Thursday, 4 July 2013

US spy chief apologises over 'erroneous' remark

US National Intelligence Director James Clapper has apologised for telling lawmakers the National Security Agency does not collect data from Americans' phone records and Internet use.

1 comment:

Guanyu said...

US spy chief apologises over 'erroneous' remark



WASHINGTON (AFP) - US National Intelligence Director James Clapper has apologised for telling lawmakers the National Security Agency does not collect data from Americans' phone records and Internet use.

Mr Clapper had been asked by Senator Ron Wyden at a March 12 hearing if the NSA had gathered "any type of data at all on millions or hundreds of millions of Americans," and the spy chief replied: "Not wittingly."

Leaks from a former contractor for the NSA, Edward Snowden, in recent weeks have since uncovered a far-reaching "data-mining" programme that scoops up telephone records and some Internet communications of Americans.

The revelations forced the spy chief to correct what he called his "erroneous" testimony before the Senate panel, according to a letter posted online by the Office of the Director of National Intelligence.

In a letter to the chair of the Senate Intelligence Committee, Senator Dianne Feinstein, Mr Clapper said he wanted to "set the record straight" given the "heated controversy" prompted by his remarks.

Mr Clapper wrote that his answer had mistakenly focused on different intelligence gathering activities that allow for spying on the content of communications only under specific guidelines and a judge's approval.

He said "my response was clearly erroneous - for which I apologise." Mr Clapper's staff immediately acknowledged the error to Senator Wyden's aides after the hearing but did not issue a public apology as the data collection programme had remained classified until recently, according to the spy chief.

"I can now openly correct it because the existence of the metadata collection programme has been declassified," he said in the letter, which was dated June 21.

Mr Clapper said he had appeared before Congress dozens of times over his decades-long career and always prepared "rigorously" for hearings. But he said "mistakes will happen, and when I make one, I correct it."
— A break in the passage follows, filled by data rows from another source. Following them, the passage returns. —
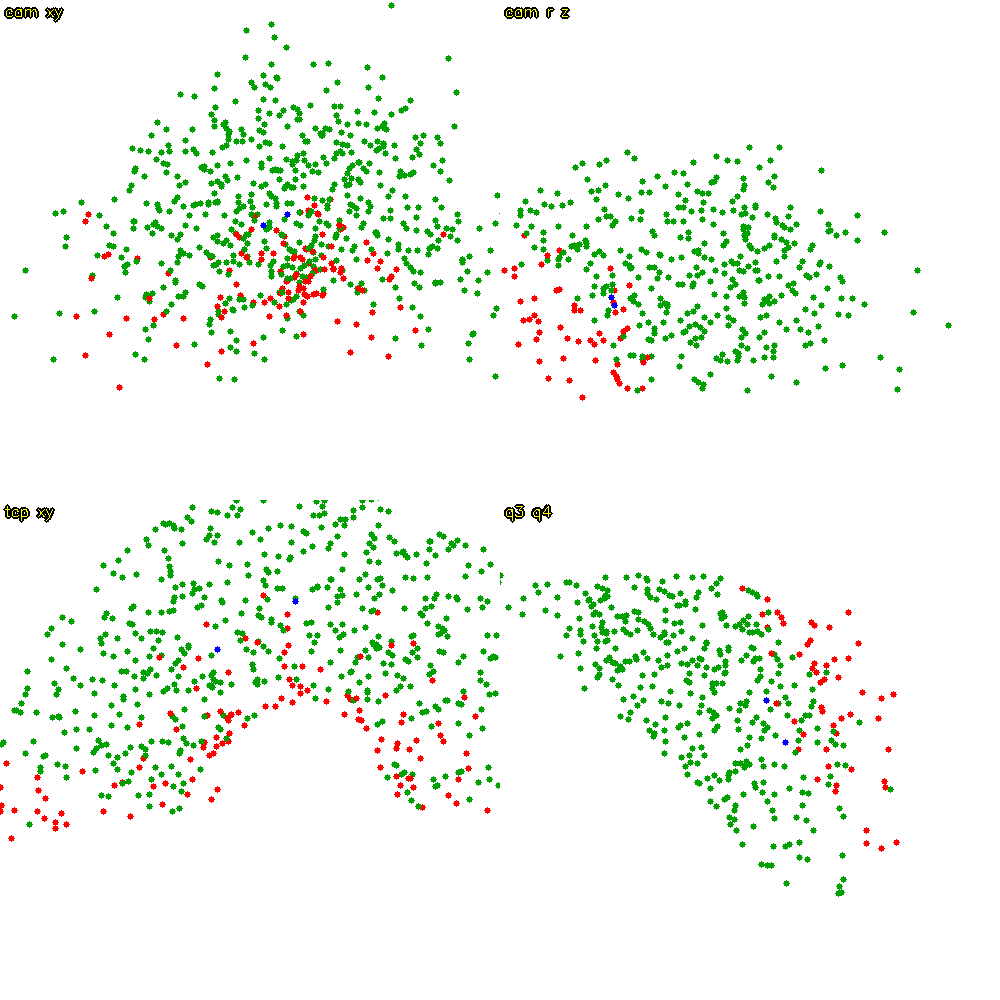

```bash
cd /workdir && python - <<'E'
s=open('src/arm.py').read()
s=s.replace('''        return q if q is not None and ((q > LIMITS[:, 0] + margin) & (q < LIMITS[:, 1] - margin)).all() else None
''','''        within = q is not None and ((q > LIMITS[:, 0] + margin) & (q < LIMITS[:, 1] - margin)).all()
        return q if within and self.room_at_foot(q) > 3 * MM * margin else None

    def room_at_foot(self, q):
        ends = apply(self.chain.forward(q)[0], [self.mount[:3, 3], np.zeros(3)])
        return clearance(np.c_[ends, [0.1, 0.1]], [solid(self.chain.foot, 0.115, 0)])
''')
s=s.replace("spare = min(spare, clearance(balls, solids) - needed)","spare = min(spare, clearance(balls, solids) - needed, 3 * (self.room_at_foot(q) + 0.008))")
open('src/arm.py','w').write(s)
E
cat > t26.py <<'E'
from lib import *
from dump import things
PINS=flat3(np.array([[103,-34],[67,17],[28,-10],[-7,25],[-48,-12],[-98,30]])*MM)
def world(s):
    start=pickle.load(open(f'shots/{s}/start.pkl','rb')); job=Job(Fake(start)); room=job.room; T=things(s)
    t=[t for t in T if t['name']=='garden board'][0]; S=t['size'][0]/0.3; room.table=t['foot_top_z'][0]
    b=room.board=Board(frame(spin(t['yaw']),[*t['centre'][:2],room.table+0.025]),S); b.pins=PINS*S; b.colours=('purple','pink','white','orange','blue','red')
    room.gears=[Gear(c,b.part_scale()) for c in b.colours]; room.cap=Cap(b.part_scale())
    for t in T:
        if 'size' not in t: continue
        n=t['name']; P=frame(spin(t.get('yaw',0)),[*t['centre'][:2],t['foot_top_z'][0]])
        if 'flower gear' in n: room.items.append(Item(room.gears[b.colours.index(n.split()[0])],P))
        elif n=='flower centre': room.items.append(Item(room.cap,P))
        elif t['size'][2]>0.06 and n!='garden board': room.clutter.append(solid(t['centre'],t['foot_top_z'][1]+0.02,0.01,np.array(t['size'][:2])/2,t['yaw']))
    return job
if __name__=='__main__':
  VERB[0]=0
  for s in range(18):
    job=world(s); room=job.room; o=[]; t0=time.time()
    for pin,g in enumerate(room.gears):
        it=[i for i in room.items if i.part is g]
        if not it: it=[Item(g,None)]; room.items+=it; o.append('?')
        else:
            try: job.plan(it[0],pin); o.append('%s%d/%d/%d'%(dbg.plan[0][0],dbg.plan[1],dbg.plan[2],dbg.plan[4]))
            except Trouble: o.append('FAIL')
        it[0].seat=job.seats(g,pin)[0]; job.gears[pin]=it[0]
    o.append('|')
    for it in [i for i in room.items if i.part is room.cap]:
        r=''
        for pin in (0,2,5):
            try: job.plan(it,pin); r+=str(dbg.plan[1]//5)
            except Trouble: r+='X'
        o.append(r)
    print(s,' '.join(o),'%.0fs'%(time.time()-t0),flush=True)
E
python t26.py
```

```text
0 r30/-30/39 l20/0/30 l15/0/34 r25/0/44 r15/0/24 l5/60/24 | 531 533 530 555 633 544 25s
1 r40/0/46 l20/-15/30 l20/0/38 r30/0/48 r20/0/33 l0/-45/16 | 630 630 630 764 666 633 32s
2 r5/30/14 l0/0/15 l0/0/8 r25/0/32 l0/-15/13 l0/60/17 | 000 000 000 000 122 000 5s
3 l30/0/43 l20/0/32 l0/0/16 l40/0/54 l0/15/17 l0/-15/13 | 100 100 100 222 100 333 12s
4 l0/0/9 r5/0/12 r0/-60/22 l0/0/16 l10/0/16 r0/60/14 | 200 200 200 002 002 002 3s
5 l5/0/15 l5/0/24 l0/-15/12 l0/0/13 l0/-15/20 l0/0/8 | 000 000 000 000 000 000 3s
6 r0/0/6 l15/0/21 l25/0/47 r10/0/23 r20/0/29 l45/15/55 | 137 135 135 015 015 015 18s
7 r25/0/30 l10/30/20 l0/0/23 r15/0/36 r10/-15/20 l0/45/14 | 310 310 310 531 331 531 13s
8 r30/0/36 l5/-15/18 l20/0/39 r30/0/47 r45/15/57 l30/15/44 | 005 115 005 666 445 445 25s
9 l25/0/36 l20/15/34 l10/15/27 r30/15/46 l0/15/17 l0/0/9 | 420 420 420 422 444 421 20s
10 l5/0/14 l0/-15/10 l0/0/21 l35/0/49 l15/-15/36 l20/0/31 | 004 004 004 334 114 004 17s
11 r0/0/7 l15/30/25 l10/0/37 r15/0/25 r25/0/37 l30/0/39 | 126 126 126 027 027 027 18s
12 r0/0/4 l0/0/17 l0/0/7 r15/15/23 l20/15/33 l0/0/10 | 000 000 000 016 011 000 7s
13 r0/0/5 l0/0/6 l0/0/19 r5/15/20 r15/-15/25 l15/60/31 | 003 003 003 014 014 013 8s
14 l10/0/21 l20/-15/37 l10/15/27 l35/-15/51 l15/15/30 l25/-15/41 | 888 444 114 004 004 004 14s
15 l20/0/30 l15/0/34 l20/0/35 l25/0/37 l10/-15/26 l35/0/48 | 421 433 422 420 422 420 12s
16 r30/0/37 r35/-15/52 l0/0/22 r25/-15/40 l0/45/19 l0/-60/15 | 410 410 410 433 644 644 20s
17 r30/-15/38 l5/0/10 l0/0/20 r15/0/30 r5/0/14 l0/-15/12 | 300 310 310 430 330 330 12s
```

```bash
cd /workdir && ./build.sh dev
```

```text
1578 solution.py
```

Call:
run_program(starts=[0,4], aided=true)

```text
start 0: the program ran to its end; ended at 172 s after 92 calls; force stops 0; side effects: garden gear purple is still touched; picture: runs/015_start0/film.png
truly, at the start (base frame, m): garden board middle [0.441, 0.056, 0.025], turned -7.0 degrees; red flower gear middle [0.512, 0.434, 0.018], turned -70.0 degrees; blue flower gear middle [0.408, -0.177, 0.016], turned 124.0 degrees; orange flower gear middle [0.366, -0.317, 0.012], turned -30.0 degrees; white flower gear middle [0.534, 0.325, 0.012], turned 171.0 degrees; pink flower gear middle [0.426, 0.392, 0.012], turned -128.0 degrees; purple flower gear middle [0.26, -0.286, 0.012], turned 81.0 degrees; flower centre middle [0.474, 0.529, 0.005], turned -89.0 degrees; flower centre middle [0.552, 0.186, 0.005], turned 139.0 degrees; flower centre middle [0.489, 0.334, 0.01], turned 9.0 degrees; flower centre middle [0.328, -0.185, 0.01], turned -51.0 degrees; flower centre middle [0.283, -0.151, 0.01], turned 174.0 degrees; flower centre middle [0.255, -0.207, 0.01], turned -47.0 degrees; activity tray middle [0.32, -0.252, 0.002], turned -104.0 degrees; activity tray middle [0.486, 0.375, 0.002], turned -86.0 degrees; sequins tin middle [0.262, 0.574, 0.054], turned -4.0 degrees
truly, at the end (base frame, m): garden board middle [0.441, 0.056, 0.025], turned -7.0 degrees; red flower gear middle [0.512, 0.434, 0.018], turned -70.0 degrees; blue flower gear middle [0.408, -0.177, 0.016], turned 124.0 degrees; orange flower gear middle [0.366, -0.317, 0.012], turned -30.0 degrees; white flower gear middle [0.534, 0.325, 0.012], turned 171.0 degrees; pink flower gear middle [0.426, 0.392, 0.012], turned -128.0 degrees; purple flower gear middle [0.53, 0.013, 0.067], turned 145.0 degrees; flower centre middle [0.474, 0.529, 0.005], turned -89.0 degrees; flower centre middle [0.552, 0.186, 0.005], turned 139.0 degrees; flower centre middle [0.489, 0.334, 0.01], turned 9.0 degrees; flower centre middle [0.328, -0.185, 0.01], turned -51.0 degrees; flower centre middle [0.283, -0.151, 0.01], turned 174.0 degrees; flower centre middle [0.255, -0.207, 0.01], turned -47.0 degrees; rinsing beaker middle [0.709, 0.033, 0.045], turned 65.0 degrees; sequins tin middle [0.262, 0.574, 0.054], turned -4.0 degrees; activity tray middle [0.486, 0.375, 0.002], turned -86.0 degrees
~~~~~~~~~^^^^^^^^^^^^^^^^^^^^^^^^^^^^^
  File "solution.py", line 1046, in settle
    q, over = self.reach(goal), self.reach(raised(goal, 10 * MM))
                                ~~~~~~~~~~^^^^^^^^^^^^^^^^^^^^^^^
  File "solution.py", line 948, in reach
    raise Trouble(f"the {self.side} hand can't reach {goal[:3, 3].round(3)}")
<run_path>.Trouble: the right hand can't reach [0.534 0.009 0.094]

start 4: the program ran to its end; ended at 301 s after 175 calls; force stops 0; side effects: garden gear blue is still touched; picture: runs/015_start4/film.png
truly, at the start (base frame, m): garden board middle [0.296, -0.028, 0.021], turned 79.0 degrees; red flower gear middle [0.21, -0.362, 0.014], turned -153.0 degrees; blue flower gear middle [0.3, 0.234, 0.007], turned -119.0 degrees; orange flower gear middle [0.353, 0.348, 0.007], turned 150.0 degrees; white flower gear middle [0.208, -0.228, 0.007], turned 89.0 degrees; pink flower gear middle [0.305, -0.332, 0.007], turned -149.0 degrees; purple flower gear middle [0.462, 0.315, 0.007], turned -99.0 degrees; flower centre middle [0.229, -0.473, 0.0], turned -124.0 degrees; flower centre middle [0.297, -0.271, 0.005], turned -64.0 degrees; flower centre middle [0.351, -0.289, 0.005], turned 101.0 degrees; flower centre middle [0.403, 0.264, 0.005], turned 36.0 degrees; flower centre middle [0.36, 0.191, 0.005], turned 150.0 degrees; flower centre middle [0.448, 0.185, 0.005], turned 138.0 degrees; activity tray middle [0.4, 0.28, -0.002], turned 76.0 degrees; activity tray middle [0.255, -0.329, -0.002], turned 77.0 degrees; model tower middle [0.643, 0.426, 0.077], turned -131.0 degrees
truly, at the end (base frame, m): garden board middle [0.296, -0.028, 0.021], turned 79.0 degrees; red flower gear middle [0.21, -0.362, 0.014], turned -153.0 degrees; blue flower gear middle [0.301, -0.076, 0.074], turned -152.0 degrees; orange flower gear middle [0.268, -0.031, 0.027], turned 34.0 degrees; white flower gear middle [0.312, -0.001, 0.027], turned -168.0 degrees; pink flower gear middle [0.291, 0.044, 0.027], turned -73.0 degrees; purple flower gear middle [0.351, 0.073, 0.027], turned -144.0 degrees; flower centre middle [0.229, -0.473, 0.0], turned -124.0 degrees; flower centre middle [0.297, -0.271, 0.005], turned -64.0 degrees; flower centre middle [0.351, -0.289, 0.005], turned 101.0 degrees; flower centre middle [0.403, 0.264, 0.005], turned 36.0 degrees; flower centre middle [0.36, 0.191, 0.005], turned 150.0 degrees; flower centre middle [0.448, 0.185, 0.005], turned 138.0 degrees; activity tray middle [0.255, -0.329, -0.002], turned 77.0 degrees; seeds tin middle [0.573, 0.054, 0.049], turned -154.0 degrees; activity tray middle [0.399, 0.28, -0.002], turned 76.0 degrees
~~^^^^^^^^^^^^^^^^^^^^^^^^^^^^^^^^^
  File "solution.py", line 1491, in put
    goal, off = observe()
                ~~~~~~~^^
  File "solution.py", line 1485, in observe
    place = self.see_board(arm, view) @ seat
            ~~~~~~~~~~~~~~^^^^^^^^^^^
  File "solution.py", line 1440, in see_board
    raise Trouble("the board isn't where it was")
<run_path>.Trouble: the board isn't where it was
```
At the time of the hearing, Wyden's aides had expressed "serious concern" to Mr Clapper's office over its refusal to publicly correct his "inaccurate" statement, the senator's spokesman Tom Caiazza told AFP.

"Senator Wyden is deeply troubled by a number of misleading statements senior officials have made about domestic surveillance in the past several years," he said.

The senator "will continue pushing for an open and honest debate about programmes and laws that touch on the personal lives of ordinary Americans," he added.

Leaks from the former NSA contractor Snowden confirmed the US government was continuing to collect phone records of Americans, a programme first revealed in 2006.

And Snowden has also disclosed a programme code-named PRISM that allows the government to collect emails, photos and other Internet traffic to track "foreign targets."